Мы миновали Стоунхендж, но не услышали от Адама никакого комментария, и я забеспокоился. Он продолжал молчать, когда мы пересекли кольцевую развязку вблизи Оксфорда, и впереди показался шпиль собора. Мы с Мирандой переглянулись. Но следующие двадцать минут нам было не до него, поскольку мы суматошно выискивали дорогу к ее дому на односторонних улицах Солсбери. Это был ее родной город, так что она и слышать не хотела о спутниковой навигации. Но Миранда держала в уме эти улицы как пешеход, и все ее указания были бессмысленны. После нескольких опасных разворотов на сто восемьдесят градусов под носом у других машин и возвращения задним ходом по односторонней улице мы едва не поссорились и припарковались в паре сотен метров от ее дома. Казалось, наш угрюмый вид приободрил Адама, и тот настоял, чтобы я отдал ему тяжелую холщовую сумку. Мы оказались вблизи собора, хотя и за пределами его комплекса, однако дом Миранды – георгианский, насколько я мог судить, – был достаточно импозантным, чтобы принадлежать какому-нибудь франтоватому сановнику.

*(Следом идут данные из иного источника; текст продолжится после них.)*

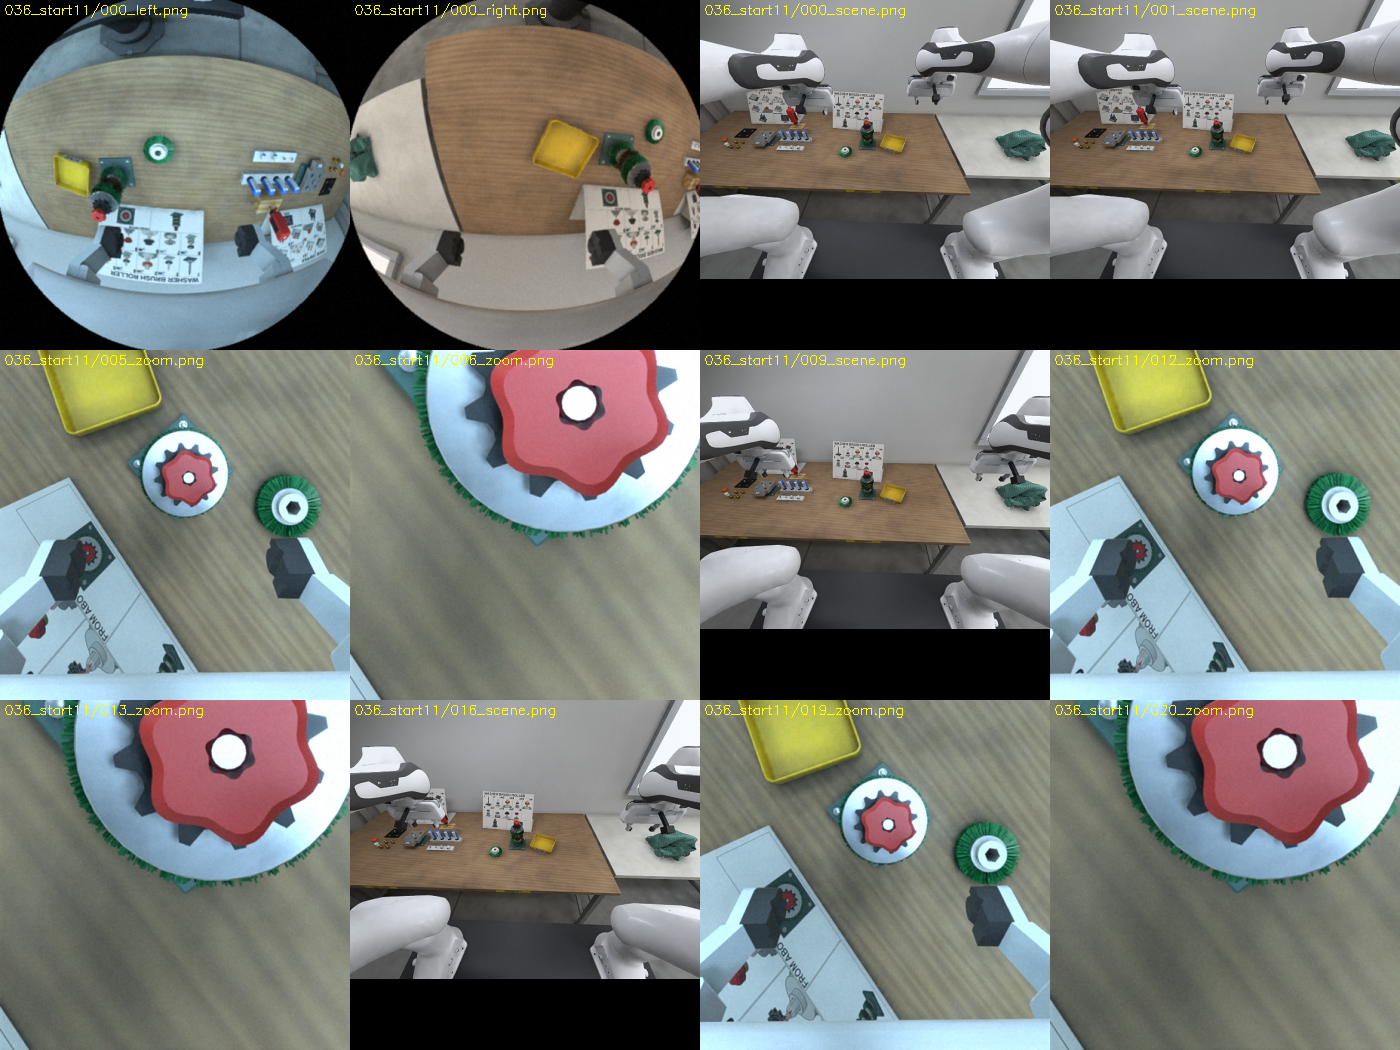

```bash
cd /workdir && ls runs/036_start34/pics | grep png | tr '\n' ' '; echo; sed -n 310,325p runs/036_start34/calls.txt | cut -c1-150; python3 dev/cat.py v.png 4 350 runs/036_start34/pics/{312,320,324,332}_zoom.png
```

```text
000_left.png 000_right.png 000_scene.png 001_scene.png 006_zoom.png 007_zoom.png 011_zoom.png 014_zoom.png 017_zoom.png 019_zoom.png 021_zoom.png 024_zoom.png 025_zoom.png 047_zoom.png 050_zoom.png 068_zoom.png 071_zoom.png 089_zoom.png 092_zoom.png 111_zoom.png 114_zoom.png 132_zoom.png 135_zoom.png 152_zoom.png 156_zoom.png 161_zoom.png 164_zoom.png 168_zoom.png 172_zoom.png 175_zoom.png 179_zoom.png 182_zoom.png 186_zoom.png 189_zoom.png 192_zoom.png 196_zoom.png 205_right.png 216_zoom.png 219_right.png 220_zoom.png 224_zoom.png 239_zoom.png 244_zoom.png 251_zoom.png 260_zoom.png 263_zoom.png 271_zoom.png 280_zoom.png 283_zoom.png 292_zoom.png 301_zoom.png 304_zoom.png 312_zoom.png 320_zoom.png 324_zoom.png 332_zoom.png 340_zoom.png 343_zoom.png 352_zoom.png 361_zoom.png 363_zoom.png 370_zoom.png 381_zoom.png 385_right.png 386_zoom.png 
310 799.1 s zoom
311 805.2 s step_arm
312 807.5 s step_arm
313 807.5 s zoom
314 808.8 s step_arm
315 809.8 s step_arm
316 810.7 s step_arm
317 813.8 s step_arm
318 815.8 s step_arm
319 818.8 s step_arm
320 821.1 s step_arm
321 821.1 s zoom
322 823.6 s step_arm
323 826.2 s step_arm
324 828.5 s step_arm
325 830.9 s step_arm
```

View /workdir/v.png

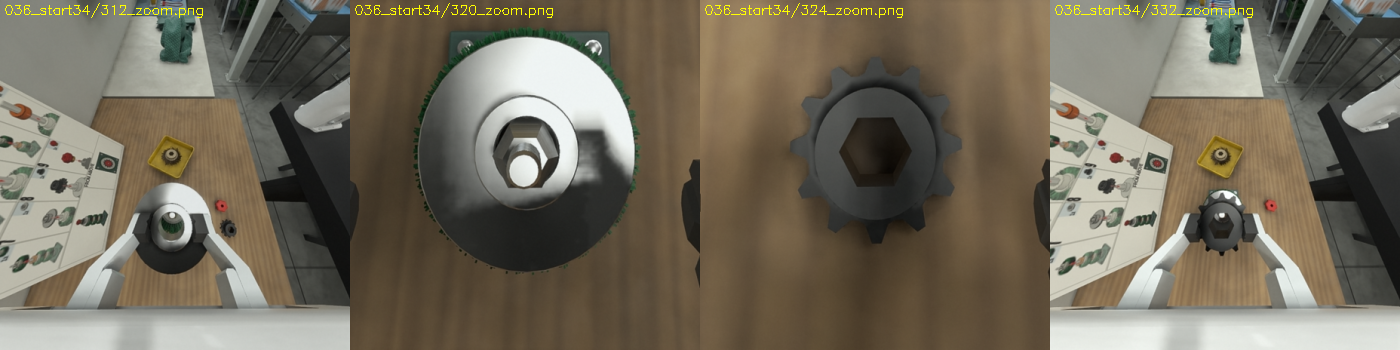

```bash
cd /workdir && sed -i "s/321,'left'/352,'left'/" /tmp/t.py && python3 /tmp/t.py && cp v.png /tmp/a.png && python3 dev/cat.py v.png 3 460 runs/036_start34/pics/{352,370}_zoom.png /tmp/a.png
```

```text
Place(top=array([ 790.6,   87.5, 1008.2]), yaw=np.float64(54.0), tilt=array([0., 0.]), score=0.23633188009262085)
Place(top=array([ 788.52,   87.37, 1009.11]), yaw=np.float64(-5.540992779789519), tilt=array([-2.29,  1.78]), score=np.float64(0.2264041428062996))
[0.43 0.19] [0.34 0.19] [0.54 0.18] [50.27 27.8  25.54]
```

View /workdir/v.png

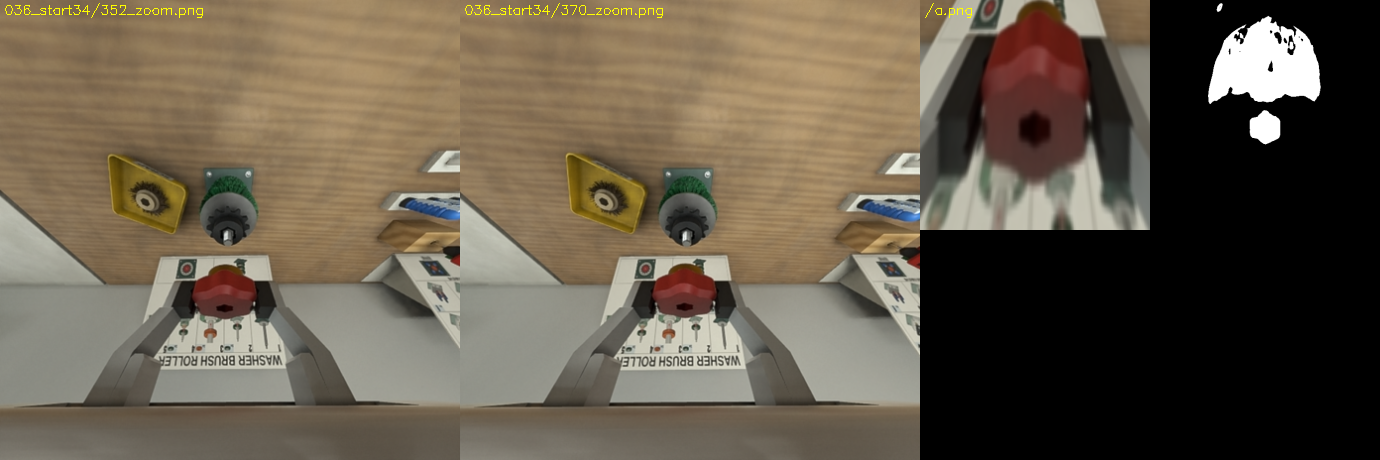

Когда домработница открыла нам дверь, Адам первым приветливо с ней поздоровался. Это была приятная уверенная в себе женщина сорока с чем-то лет. Трудно поверить, что она не умеет готовить. Домработница провела нас на кухню. Адам поставил сумку на сосновый стол, затем огляделся, звучно сцепил ладони и произнес: «Что ж, чудесно!» Как какой-нибудь зануда из гольф-клуба – смех, да и только. Затем нас провели в хозяйскую студию на первом этаже. Такую же просторную, как комнаты особняка на Элджин-Кресент. Вдоль трех стен тянулись книжные полки под самый потолок, перед которыми стояли три стремянки, три высоких раздвижных окна выходили на улицу, а точно по центру стоял письменный стол с кожаной вставкой и двумя лампами, за которым в ортопедическом кресле, грозно воззрившись на нас и стиснув челюсть со скрежетом зубовным, восседал обложенный подушками Максфилд Блэйк с перьевой ручкой наперевес. Узнав Миранду, он расслабился.
– Я на середине главы. Хорошей главы. Может, обождете где-нибудь полчаса?
Но Миранда уверенно подошла к нему.
– Пап, не важничай. Мы ехали три часа.
Последние слова были смазаны их объятием, весьма продолжительным. Максфилд отложил ручку и что-то пробормотал на ухо дочери. Она присела перед ним и обхватила его за шею. Домработница удалилась. Я почувствовал себя неловко и перевел взгляд на ручку. Она лежала пером в мою сторону, среди стопок нелинованной бумаги, исписанной убористым почерком. Я заметил, что идеально ровные поля были чистыми, без всяких помарок, и в тексте не было ни зачеркиваний, ни кружочков со стрелочками. Я также заметил, что настольные лампы были единственными приборами в комнате – не было ни телефона, ни даже пишущей машинки. Пожалуй, только обложки отдельных книг и кресло, в котором сидел их автор, говорили о том, что сейчас не 1890-е. Казалось, девятнадцатый век совсем рядом.